I've always been a much more chaotic sort of person and so change feels like more of an opportunity to clear out some of the clutter than a bad thing. I try to see the positive side of change; that it allows for something new and exciting. But this is not always easy. With change comes a grief for what you've lost and grief has to be respected. 

This time of year can be very difficult. As schools break up all those little losses mount up. The children you won't teach next year. The teachers you won't work with. The friends your children won't see any more. The fantastic teachers that won't be working with your children anymore.
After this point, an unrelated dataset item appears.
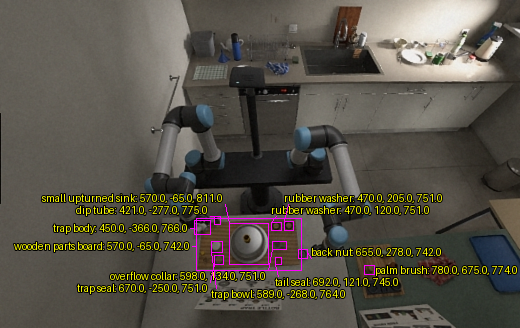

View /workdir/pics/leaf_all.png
This year, I am feeling the loss more acutely than ever. The year 6s I teach are the most talented musicians and the school will really miss them, my school band will be different without the trumpet player, the amazing grade 4 flautists and our only 2 guitarists . The choir will not be the same without the brilliant singers who are happy to perform solos with almost no practice and do it brilliantly. At the Youth Orchestra, seven members are leaving this year, as they are off to University, to join the army or to travel the world and although we insist you can never leave our orchestra (once MYO always MYO) we will miss them. One of my colleagues is leaving to go to a new school and I will miss her. She's bonkers and gets my sense of humour and always makes me laugh. And yesterday I found out that a brilliant teacher from the music department will be leaving my son's school. 

The problem with the school life is that everything stops (honestly I'm not complaining. I love school holidays) and you have to sit with that grief and loss for the next 6 weeks. In September, when everything starts again there is a natural replacement. In the orchestra, band and choir the loss of the leavers allow others to step up and show what they had been hiding. I will get new colleagues, who may be just as bonkers. The sign of a good school is one that continues to be just as brilliant if one amazing teacher leaves and although my colleague will be a great loss she will be replaced by another great teacher. 

I hope my son's school is just as good because at the moment I am struggling to get past the loss. This particular teacher is totally responsible for him wanting to go there. She runs the school's award winning choir and gets amazing results from her choirs. We have been attending the school Summer Music concert for 10 years and at the very first we saw, when he was only 5 years old, he watched the choir and the grand finale in awe and turned to me and asked when he could start that school. She taught my daughter, as the only pupil in the year, A level music and she has been a quietly encouraging and supportive mentor for me and we share a passion for the Great British Bake Off. She will be missed by so many and as her Facebook page will, no doubt show her over the next few weeks, she has made an enormous difference to many, many people's lives and that is the true sign of an outstanding teacher.

So, for the next few weeks I'm going to agree with the LSH and think that change is bad. September will, I hope, bring new exciting things for everyone.